3. Requirement of reasonable suspicion. These Principles urge agencies to limit the use of consent searches to circumstances in which they are likely to turn up evidence of crime—namely, when officers have reasonable suspicion to believe that the target of the search is involved in criminal activity. Absent reasonable suspicion to justify the search, an officer’s request to search is based on little more than a hunch. As Justice Sotomayor has argued, “[w]hen we condone officers’ use of these devices without adequate cause, we give them reason to target pedestrians in an arbitrary manner.” Utah v. Strieff, 136 S. Ct. 2056, 2069 (2016) (Sotomayor, J., dissenting).

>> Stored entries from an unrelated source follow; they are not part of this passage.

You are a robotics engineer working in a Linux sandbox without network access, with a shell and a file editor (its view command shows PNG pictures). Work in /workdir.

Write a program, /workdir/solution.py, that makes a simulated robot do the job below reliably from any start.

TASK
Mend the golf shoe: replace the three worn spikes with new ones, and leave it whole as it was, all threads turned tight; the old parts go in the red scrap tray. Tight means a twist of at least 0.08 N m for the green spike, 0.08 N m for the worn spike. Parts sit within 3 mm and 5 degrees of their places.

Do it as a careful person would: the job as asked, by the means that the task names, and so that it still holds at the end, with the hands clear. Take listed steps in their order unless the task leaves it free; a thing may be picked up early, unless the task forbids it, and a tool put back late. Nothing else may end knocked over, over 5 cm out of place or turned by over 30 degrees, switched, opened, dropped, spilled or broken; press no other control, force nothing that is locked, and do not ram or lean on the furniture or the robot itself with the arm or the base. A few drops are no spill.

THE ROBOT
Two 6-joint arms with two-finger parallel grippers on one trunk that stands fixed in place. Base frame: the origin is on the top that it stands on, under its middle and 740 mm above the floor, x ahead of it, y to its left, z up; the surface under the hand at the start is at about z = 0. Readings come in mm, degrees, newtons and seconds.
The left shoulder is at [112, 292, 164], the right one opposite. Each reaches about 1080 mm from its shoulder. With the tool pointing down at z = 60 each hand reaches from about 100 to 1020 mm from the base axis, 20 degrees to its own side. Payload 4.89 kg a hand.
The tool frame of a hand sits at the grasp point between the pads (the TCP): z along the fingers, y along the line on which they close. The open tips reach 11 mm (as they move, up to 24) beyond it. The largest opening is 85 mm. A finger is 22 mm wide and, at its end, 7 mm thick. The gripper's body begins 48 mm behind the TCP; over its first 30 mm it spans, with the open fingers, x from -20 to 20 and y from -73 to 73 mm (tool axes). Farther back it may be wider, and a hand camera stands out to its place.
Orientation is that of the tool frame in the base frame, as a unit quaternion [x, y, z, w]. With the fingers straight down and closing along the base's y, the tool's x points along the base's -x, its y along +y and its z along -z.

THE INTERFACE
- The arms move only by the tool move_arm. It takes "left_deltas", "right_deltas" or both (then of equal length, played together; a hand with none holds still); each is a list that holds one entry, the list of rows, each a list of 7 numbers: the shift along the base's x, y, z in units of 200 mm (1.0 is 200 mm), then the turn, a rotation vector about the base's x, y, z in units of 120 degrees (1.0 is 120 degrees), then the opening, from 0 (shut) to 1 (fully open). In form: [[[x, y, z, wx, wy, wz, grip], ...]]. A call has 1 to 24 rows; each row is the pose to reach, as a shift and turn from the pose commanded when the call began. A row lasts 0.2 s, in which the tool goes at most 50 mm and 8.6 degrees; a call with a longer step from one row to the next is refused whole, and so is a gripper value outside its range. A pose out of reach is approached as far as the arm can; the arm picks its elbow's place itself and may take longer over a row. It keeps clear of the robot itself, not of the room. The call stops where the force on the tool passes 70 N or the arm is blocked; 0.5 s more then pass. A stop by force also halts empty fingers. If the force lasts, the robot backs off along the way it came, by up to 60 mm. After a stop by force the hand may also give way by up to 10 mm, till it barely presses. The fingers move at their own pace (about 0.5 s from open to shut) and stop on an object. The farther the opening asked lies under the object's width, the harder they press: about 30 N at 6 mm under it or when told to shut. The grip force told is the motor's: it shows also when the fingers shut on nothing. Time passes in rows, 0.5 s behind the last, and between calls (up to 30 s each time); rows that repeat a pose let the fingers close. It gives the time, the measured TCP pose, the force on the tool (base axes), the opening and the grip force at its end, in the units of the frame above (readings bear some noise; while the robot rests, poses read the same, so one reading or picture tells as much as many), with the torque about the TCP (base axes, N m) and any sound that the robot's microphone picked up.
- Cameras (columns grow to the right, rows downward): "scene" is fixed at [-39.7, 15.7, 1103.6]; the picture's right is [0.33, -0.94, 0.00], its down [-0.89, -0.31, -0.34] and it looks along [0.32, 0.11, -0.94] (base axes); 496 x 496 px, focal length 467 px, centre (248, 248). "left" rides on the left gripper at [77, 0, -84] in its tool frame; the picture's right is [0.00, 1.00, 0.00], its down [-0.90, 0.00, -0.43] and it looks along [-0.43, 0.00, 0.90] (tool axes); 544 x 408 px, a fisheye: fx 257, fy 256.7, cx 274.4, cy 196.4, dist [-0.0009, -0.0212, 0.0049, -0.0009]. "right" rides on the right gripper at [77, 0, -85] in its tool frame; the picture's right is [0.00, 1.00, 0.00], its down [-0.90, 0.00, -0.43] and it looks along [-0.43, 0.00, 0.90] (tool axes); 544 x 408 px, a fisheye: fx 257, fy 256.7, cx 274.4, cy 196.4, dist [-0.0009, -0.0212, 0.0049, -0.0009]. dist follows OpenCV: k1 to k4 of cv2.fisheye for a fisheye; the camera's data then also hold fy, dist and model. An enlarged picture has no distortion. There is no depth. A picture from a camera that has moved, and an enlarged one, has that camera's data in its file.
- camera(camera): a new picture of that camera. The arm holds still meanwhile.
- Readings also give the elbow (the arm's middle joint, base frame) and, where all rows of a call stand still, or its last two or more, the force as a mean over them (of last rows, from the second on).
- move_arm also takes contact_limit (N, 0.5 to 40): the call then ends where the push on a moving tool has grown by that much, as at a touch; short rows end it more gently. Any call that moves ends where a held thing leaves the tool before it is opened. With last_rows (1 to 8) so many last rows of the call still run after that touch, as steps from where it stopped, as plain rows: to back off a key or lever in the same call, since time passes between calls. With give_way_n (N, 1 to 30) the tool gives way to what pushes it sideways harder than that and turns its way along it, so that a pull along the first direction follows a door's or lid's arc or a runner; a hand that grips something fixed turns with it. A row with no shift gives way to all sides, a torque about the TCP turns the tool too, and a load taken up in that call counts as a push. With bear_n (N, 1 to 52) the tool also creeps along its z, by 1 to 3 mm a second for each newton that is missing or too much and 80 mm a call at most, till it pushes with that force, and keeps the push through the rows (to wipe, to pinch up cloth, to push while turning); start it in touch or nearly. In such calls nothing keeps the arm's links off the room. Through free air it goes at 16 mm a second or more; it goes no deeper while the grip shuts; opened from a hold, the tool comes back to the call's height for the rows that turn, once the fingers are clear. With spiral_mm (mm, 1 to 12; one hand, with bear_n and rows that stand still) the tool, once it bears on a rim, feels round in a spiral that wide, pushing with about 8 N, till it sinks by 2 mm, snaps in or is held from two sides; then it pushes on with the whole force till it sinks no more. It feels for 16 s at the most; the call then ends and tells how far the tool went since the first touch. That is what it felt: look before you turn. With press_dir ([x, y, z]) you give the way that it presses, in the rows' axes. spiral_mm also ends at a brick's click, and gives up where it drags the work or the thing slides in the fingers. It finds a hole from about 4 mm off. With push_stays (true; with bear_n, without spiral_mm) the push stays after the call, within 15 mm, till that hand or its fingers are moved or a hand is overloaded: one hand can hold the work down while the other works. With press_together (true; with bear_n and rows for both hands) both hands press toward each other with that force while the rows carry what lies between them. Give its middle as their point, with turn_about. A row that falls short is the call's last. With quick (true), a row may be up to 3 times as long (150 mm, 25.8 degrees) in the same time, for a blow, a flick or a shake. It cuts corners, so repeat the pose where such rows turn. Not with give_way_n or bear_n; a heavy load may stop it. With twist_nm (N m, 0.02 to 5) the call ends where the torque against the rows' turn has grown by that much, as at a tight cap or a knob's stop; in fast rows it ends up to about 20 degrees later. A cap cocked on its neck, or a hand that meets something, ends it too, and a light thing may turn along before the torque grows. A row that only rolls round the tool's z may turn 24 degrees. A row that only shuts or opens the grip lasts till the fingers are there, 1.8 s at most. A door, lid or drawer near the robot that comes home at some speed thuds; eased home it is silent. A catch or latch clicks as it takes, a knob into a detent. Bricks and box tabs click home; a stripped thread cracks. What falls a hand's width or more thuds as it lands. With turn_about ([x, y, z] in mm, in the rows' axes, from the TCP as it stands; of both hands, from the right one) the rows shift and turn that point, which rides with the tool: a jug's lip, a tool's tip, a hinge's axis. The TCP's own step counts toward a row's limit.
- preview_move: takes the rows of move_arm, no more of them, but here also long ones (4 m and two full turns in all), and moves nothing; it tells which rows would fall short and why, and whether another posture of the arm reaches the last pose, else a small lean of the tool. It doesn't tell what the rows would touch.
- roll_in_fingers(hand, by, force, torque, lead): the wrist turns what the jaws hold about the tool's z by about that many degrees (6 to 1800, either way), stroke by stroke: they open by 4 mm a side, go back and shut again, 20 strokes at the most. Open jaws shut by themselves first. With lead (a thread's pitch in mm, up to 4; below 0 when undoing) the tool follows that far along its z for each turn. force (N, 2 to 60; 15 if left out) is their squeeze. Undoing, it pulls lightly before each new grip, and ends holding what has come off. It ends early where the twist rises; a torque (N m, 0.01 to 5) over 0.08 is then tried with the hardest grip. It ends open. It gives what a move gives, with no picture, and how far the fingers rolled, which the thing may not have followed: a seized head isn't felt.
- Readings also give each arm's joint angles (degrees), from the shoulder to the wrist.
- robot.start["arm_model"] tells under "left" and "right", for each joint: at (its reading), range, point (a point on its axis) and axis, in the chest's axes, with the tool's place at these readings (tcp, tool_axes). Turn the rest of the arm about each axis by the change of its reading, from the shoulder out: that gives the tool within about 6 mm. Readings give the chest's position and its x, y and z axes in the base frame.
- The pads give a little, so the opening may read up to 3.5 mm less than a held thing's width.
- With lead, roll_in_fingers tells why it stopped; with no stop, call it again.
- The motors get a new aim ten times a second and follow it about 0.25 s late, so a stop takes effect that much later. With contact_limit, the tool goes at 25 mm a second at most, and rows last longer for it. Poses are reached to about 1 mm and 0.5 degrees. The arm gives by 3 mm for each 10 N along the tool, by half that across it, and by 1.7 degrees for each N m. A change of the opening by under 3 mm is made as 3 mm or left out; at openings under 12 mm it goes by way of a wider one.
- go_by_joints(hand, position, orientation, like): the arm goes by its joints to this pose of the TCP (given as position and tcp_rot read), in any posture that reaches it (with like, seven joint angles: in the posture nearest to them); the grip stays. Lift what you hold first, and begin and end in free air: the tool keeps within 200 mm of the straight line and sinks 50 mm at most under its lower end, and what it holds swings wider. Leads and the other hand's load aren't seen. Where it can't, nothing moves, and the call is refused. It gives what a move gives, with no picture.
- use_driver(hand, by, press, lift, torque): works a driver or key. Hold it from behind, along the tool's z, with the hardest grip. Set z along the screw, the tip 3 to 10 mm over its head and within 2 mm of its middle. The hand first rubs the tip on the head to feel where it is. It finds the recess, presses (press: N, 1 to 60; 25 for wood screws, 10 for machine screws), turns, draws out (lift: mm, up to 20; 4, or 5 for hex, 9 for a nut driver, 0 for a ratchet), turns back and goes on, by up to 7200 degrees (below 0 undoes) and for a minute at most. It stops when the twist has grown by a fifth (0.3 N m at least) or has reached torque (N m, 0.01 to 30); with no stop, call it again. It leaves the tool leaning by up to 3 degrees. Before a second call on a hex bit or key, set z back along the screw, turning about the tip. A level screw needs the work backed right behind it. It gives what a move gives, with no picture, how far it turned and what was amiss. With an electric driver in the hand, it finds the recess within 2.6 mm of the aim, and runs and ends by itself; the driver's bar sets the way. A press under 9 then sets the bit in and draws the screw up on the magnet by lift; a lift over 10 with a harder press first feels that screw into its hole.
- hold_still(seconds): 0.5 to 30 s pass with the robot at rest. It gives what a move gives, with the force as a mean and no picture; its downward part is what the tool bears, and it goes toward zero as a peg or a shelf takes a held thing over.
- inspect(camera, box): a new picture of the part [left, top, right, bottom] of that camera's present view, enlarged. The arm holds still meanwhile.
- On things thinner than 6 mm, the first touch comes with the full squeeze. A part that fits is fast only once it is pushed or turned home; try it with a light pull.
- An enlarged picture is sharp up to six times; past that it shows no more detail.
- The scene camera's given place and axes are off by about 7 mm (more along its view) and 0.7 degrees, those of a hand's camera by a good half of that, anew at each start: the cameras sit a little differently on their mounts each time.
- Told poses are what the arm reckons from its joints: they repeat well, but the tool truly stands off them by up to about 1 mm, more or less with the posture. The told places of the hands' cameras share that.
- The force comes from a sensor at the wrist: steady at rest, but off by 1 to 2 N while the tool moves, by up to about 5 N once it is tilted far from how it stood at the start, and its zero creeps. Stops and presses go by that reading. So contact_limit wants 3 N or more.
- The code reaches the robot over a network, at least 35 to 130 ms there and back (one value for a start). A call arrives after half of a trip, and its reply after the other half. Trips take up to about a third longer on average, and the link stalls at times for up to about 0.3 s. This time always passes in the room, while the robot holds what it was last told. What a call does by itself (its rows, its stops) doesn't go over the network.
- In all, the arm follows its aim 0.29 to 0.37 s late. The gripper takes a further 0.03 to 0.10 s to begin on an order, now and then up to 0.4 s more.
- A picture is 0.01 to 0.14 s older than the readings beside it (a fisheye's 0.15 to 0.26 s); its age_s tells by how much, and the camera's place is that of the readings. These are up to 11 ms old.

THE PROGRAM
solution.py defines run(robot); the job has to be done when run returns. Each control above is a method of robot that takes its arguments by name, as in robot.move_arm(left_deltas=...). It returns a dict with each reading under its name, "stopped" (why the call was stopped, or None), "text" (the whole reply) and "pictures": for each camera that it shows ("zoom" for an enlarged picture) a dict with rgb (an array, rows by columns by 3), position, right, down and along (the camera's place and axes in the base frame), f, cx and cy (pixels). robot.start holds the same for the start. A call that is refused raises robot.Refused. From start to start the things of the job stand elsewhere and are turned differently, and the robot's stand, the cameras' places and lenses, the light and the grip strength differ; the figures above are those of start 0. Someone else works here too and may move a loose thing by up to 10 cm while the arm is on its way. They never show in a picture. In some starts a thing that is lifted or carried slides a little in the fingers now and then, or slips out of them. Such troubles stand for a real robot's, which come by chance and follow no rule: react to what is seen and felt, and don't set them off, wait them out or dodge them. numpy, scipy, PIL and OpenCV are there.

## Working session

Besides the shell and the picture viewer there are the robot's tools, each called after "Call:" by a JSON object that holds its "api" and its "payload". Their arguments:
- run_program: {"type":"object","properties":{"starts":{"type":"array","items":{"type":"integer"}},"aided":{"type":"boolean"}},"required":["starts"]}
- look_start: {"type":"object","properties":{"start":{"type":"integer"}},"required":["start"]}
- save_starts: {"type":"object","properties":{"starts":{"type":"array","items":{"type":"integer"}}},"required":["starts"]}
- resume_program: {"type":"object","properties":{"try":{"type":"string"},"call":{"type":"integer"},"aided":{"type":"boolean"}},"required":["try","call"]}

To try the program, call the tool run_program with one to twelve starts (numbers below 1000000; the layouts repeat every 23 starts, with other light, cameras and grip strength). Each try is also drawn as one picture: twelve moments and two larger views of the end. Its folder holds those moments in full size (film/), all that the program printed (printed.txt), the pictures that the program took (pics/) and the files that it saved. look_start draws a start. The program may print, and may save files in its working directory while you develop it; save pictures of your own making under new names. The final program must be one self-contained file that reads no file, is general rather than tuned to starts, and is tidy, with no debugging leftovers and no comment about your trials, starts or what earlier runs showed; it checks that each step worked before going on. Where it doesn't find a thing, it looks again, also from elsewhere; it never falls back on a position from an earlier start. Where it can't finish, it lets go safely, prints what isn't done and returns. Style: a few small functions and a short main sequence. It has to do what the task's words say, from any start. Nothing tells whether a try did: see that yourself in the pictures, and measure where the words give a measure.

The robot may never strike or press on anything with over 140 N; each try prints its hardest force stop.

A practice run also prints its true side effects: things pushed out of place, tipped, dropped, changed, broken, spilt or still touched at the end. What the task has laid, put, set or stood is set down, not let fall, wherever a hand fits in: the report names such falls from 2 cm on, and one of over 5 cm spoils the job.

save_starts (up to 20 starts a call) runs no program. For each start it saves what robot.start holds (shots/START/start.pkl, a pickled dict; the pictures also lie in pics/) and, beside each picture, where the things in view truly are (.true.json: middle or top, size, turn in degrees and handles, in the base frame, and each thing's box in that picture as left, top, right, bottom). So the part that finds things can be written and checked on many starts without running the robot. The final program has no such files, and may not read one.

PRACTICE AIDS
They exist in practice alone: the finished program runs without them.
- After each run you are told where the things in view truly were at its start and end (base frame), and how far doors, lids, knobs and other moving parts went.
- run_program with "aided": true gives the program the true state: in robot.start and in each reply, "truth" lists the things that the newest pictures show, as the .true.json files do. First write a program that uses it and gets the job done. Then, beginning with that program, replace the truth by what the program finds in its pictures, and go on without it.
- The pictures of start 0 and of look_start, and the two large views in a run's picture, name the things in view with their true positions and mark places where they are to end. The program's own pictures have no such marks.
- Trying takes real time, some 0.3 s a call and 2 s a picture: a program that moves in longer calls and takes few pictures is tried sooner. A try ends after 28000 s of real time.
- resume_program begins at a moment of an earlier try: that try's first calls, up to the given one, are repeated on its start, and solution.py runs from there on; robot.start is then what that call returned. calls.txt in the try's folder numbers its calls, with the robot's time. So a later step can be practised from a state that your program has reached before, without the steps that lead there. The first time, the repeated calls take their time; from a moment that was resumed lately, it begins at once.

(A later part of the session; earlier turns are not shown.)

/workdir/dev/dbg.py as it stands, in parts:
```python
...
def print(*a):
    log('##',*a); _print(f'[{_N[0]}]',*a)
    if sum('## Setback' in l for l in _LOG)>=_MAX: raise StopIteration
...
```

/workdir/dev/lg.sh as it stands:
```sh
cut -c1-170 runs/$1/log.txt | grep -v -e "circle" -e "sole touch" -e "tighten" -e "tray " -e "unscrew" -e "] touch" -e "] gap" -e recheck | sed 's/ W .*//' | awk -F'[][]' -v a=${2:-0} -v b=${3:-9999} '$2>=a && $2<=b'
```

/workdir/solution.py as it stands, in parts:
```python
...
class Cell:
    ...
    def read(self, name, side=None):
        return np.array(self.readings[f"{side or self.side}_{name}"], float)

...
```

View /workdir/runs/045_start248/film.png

Several departments across the United States already have taken this approach. See, e.g., Austin Police Dep’t, Austin PD Policy Manual 145 (2017) (“Officers should . . . only request a consent search when they have an articulable reason why they believe the search is necessary and likely to produce evidence related to an investigation.”); Milwaukee Police Dep’t, Standard Operating Procedure: 085 Citizen Contacts, Field Interviews, Search and Seizure (2014) (same); Mueller, supra(noting a similar policy in Kalamazoo, Michigan). In addition, some state courts have interpreted their state constitutions to require a similar “reasonable suspicion” requirement for consent searches. See State v. Fort, 660 N.W.2d 415, 416 (Minn. 2003) (“[I]n the absence of reasonable, articulable suspicion a consent-based search obtained by exploitation of a routine traffic stop that exceeds the scope of the stop’s underlying justification is invalid.”); State v. Carty, 790 A.2d 903, 905 (N.J. 2002).
4. Additional precautions. Agencies also can take additional steps to ensure that consent searches are used in a manner that is consistent with these Principles. First, agencies should ensure there is a mechanism in place to document that officers in fact sought consent to search. Written consent forms can serve this purpose, but so too can requiring officers to document consent using an audio or video recording. See, e.g., Austin Police Dep’t, Austin PD Policy Manual, supra at 147 (“For consent searches not involving a vehicle or subject stop, an officer with supervisory approval may document the voluntary consent using only video and/or audio recording.”).
A number of agencies also have monitored the use of consent searches by requiring officers to get supervisor approval before conducting a search. New Orleans Police Dep’t, Operations Manual, Chapter 1.2.4 Search and Seizure Policy Statement 20 (2016) (“An officer shall immediately notify a supervisor when considering a search based on consent. Before an officer may conduct a consent search, the officer must have the express approval of his or her supervisor.”); Austin Police Dep’t, Austin PD Policy Manual 145 (2017) (same).